Let $1 ⩽ k ⩽ n - 1$ , and let $h_{1}, \dots, h_{k}$ be the elementary symmetric polynomials of $x_{1}, \dots, x_{k}$ . Then each $h_{j} \in K [f_{1}, \dots, f_{n}, x_{k + 1}, \dots, x_{n}]$ for any $j ⩽ k$ .

\begin{proof} If $k = n - 1$ , it is easy to verify $h_{1}, \dots, h_{n - 1} \in K [f_{1}, \dots, f_{n}, x_{n}]$ . In fact, $h_{j} = f_{j} - x_{n} h_{j - 1}$ and $h_{1} = f_{1} - x_{n}$ .

Now we prove the lemma by reverse induction. Suppose the argument holds for $k ⩾ r + 1$ . Now consider $k = r$ . Let $g_{1}, \dots, g_{r + 1}$ be elementary symmetric polynomials in $x_{1}, \dots, x_{r + 1}$ and $h_{1}, \dots, h_{r}$ be elementary symmetric polynomials in $x_{1}, \dots, x_{r}$ . By induction hypothesis, $g_{1}, \dots, g_{r + 1} \in K [f_{1}, \dots, f_{n}, x_{r + 1}, \dots, x_{n}]$ . Note that $h_{1} = g_{1} - x_{r + 1}$ and $h_{j} = g_{j} - h_{j - 1} \cdot x_{r + 1}$ . Now we finish the proof. \end{proof}

Theorem

We have $E = K (f_{1}, \dots, f_{n})$ .

\begin{proof} Let $F = K (f_{1}, \dots, f_{n}) \subseteq E$ . Then $[K (x_{1}, \dots, x_{n}) : F] ⩾ [K (x_{1}, \dots, x_{n}) : E] = n!$ by ^nd8evl.

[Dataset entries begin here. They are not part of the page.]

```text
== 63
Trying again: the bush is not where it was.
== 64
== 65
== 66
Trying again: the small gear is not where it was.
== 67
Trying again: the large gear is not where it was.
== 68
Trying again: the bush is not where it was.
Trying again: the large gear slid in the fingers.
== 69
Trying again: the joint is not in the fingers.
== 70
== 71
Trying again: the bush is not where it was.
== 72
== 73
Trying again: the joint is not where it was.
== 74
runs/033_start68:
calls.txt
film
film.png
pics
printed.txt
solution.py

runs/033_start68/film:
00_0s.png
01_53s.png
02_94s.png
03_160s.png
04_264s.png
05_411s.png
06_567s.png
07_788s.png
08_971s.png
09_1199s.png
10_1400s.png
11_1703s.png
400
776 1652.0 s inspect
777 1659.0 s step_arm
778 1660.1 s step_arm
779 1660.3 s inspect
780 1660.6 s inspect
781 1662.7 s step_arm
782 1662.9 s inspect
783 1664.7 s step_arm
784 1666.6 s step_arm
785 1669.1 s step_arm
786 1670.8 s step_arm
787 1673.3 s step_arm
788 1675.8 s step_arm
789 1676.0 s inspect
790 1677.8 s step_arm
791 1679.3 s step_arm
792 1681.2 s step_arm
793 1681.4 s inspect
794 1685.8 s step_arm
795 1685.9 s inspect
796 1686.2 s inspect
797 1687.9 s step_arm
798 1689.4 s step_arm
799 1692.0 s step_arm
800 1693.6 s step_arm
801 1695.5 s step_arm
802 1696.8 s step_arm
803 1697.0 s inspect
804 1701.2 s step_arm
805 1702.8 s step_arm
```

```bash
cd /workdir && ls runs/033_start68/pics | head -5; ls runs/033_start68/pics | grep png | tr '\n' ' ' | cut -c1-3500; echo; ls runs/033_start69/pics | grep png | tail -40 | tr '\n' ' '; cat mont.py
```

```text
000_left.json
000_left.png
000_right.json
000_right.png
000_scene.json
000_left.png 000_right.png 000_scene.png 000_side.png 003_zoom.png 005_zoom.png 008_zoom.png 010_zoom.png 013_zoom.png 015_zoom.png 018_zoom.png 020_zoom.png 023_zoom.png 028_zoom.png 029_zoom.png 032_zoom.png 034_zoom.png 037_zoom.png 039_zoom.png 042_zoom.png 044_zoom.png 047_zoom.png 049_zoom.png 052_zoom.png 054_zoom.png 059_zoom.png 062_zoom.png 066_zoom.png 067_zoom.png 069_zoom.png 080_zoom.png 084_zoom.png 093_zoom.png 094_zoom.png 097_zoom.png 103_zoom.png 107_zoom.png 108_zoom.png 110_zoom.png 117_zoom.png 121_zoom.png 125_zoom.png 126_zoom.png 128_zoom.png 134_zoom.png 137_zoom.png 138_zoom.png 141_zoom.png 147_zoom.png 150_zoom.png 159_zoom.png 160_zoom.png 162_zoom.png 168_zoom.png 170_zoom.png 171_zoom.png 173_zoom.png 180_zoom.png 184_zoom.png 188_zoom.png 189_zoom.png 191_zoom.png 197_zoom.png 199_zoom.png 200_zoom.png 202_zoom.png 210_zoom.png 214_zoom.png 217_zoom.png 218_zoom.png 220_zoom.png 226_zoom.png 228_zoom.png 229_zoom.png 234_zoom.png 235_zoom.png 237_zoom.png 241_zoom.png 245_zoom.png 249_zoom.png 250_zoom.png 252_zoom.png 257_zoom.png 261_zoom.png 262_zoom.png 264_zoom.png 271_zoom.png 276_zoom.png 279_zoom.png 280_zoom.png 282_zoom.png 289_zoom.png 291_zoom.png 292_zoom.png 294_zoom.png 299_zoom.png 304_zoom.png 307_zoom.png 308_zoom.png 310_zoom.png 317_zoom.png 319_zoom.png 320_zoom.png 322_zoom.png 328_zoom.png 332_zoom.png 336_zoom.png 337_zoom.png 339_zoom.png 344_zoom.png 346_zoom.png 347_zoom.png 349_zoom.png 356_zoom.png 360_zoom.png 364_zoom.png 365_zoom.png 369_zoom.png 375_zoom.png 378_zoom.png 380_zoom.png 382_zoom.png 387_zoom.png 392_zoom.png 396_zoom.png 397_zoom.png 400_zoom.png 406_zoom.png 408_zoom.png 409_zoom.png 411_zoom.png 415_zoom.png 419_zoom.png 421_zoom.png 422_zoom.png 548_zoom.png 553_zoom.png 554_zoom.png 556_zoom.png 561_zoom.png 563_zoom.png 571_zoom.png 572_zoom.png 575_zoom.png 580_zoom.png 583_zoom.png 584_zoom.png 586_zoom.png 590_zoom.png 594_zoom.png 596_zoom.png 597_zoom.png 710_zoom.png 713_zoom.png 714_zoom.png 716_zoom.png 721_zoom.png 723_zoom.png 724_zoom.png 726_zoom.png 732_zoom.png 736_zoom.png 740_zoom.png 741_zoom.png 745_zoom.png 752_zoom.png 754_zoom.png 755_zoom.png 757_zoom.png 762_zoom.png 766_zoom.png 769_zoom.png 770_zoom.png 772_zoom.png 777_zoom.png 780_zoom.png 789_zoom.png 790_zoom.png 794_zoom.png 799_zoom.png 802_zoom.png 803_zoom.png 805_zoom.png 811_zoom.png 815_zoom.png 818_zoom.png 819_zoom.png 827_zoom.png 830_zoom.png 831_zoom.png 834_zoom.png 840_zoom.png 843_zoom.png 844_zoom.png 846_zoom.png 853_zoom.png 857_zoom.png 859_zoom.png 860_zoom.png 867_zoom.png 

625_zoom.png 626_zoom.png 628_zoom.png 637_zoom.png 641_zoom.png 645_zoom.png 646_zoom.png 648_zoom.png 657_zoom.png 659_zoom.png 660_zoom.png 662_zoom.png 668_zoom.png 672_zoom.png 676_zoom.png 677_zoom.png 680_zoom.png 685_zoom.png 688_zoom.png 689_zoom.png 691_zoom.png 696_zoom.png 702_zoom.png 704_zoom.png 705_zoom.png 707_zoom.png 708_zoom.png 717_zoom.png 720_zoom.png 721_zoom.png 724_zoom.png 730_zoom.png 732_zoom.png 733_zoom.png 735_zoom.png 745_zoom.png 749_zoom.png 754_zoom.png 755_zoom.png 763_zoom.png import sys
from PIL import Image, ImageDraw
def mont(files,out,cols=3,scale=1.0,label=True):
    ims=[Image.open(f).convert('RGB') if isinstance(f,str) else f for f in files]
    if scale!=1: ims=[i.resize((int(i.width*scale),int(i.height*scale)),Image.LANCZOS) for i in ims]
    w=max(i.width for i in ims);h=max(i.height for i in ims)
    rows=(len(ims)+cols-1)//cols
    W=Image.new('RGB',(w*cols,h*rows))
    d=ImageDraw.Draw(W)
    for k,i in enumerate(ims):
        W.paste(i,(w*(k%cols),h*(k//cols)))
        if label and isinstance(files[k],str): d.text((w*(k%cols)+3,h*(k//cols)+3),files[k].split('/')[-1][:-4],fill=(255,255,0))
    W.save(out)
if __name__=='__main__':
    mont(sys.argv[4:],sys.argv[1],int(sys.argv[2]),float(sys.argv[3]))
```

Now it is suffices to show $[K (x_{1}, \dots, x_{n}) : F] ⩽ n!$ . Consider the chain

F \subseteq F (x_{n}) \subseteq F (x_{n}, x_{n - 1}) \subseteq \dots \subseteq F (x_{n}, \dots, x_{1})

and we claim that the chain satisfies $[F (x_{m}, \dots, x_{n}) : F (x_{m + 1}, \dots, x_{n})] ⩽ m$ .

Let $g_{n} (T) = (T - x_{1}) \dots (T - x_{n}) = T^{n} - f_{1} T^{n - 1} + \dots + (- 1)^{n} f_{n}$ . Then $x_{n}$ is a root of $g_{n} (T)$ yields that $[F (x_{n}) : F] ⩽ n$ . Let $g_{k} (T) = (T - x_{1}) \dots (T - x_{k})$ . Then by ^d5a57f, $g_{k} (T) \in K [f_{1}, \dots, f_{n}, x_{k + 1}, \dots, x_{n}] [T] \subseteq F (x_{k + 1}, \dots, x_{n}) [T]$ and so $[F (x_{n}, \dots, x_{k}) : F (x_{n}, \dots, x_{k + 1})] ⩽ k$ . Now we finish the proof. \end{proof}

Remark. We also have $(K [x_{1}, \dots, x_{n}])^{S_{n}} = K [f_{1}, \dots, f_{n}]$ .

Summary. By this theorem, we prove that

Gal (K (x_{1}, \dots, x_{n}) / K (f_{1}, \dots, f_{n})) ≃ S_{n} .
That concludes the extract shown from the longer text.